Sunday, January 4, 2015

On the Evangelical-Catholic Ecclesiastical Polity

We are to honor the emperor; this is an Apostolic teaching. We are to honor our Lord and King, with our lips and with our heart-perfused human bodies.  Democracy is okay, temporally, although many a smart man has had his doubts about such ... including Plato, and surely Robespierre minutes before his head was lifted from his shoulders, by Dr. Guillotine's efficiency.   America's own evolving notions of equality, life and liberty have had their own acid-wearing effects on churchly behavior.   Many of us lack any respectable notions as to how to behave with fear and love, in the Presence of a saving King (eternity will correct this), or how to deal with the under-shepherd of the King's flock.  All too often, the bites of sheep hankering to be lions or bears come in the form of what is excused as "ballots."

In the Smalkald Articles (IV.7; 1537), Dr. Luther fantasizes on the possibility of the pope coming to his senses, and rejecting any notion of being the supreme head of the Church "by divine right; that is, by divine command."   Perhaps,  Luther granted, such a head could better pummel the inevitable  wacky sects and wolfish heretics;   but  such a head would first needs be "elected by the people, and it would remain incumbent upon their power and choice to change or depose this head (Kolb-Wengert translation, p. 308; Fortress Press, Minneapolis, 2000)."  Have a massive, empowering Supreme Voters Assembly, a royal priesthood, a holy nation wildly beyond any previous Oecumenical Council's extent.

And here, then, is the sorry rub:  Yet "Christianity would not be helped in any way, and there would be even more sects than before, because they would not have to submit to such a head on the basis of God's command but rather as a matter of human good will."   But good will is in remarkably short supply, as short as peace treaties, on earth; Guillotine's ingenuity, unfortunately, is not.

The true Lutheran solution to this fleshly dilemma is this, from the Confessions themselves:  1) "the Church cannot be better ruled and preserved than if we all live under one head, Christ (SA IV.9)" and  2)  "all the bishops -- equal according to the Office (although they may be unequal in their gifts) -- keep diligent together in unity of teaching, faith, sacraments, prayers, and works of love etc.." (SA IV.9; italic emphasis mine)

Dr.
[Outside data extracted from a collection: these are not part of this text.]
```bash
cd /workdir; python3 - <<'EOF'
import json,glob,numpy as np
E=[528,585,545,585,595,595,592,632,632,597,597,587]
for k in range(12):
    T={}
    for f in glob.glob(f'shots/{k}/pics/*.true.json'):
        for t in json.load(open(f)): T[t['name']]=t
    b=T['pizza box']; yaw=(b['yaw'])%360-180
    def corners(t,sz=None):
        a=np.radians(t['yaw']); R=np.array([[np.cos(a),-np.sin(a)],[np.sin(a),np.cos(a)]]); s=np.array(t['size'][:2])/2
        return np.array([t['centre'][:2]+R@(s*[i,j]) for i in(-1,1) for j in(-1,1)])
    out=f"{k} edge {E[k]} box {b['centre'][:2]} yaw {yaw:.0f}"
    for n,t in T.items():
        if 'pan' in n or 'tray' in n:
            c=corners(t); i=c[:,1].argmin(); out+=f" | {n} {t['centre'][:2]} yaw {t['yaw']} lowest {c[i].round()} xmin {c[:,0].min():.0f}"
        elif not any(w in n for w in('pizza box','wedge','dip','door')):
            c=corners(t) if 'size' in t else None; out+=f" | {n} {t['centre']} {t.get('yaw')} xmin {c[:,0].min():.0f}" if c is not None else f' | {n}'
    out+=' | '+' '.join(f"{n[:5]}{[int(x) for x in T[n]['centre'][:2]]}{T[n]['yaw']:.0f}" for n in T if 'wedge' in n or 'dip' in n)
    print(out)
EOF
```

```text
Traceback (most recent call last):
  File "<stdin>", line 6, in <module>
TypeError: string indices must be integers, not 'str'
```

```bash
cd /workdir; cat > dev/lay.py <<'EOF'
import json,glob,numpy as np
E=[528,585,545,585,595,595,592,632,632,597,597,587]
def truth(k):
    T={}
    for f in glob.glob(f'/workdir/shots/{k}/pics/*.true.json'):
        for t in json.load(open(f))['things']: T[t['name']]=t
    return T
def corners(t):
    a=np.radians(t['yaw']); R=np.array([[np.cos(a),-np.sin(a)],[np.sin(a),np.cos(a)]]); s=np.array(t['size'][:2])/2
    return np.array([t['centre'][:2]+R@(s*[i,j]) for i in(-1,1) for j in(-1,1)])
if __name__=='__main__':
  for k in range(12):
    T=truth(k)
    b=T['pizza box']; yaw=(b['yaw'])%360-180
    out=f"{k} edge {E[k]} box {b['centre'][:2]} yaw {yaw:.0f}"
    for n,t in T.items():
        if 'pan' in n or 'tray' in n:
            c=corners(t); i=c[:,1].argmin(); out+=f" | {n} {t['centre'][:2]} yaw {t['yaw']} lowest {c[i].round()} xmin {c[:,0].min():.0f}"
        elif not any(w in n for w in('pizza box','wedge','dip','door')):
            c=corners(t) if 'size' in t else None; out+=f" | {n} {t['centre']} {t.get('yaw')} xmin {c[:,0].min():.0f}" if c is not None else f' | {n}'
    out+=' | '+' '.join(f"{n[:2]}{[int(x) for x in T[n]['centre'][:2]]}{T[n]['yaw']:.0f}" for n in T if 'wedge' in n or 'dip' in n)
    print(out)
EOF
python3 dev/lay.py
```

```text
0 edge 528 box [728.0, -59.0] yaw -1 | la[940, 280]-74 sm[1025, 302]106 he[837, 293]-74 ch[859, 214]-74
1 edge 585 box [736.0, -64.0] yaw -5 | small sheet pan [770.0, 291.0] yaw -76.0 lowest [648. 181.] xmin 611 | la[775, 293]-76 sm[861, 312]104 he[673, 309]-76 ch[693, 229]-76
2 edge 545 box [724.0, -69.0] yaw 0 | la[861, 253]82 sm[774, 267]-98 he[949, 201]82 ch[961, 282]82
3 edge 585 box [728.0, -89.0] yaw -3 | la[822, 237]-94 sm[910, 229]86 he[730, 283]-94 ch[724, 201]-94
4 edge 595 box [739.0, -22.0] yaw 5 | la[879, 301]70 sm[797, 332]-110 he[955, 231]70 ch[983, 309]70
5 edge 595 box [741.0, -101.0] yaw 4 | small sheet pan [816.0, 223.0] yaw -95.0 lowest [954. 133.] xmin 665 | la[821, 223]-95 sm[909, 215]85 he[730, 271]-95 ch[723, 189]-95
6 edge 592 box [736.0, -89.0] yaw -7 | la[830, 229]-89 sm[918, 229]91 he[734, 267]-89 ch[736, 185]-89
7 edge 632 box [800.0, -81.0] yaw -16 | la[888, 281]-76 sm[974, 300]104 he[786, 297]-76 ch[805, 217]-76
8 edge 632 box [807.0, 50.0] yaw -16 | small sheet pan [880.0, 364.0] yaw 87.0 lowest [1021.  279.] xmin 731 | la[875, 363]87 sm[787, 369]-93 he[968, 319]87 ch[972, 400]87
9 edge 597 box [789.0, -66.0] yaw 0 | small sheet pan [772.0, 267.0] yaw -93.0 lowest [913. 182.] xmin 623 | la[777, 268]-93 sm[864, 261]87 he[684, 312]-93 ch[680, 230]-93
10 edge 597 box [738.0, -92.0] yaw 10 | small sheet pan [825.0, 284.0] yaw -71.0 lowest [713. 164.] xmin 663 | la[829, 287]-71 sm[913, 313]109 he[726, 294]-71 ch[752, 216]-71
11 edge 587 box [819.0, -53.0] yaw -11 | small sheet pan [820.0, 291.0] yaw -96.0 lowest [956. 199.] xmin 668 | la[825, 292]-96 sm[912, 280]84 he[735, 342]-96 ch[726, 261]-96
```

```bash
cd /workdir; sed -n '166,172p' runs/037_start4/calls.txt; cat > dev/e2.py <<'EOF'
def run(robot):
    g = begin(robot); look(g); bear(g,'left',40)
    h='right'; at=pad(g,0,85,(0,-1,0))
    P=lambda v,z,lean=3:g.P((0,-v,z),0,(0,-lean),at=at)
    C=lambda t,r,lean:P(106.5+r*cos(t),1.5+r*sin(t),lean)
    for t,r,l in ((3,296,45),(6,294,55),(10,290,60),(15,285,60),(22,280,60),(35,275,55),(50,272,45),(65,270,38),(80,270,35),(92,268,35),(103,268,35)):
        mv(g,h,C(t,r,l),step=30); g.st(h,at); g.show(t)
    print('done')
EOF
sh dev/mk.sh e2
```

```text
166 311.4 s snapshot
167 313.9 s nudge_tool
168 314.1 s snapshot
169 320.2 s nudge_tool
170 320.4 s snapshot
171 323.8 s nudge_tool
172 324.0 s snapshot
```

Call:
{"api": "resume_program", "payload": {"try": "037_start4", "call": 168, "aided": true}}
Luther goes on to quote St. Jerome, to effect that the priests at Alexandria "ruled the churches together in common, as the Apostles also did and afterwards all bishops throughout Christendom, until the pope elevated himself over them all."  There is no immediate mention, here, of the elevating Donation of Constantine being an out-right fraud, and most slanderously attached to a pious bishop of Rome whom all Evangelical-Catholics laudably commemorate on the Sixth Day of the Christmastide.  But then, we all know this from Sunday School.  Or at least, from Melanchthon's Treatise on the Power and Primacy of the Pope (and footnote 32 of the same, penned by Kolb and Wengert, pp. 335-6).

The point is, in my opinion, that one should not place undue confidence in periodic Lutheran elections, or the products of such, since few angels of good will are punching the tabulating electronic buttons; that humble country parsons are quite the equals of district presidents, in Office and in divine rank (although perhaps unequal in personal gifts, and certainly of perks); and that we of the Church of Augustana ought to be on the same page when it comes to such things as "teaching, faith, sacraments, prayers, and works of love etc.." 

What we teach and how we worship mattered to Dr.  Luther.  It matters to the Confessions, to which our preachers and celebrants have individually pledged their allegiances, in a vow to God.   Evidently, the simple priests/pastors of Alexandria long ago,  ruled in common; and it seems reasonable that they shepherded also in a common way.  How they "sacramented," and how they prayed, etc., etc., surely reflected the very Presence of the Lord among a gathered two or three or more, and not a Calvinistic concept of Christ "out there."  I think there is a need to parley among the priests and bishops, openly and honestly, and decide if we can live up to the name Lutheran in faith, polity, practice, and ceremonies.  I think the SA's own "etc.," above, covers those things quite nicely and very comprehensively.    Anything less, when it comes to our behavior, is dancing a tango delusionally and living a lie.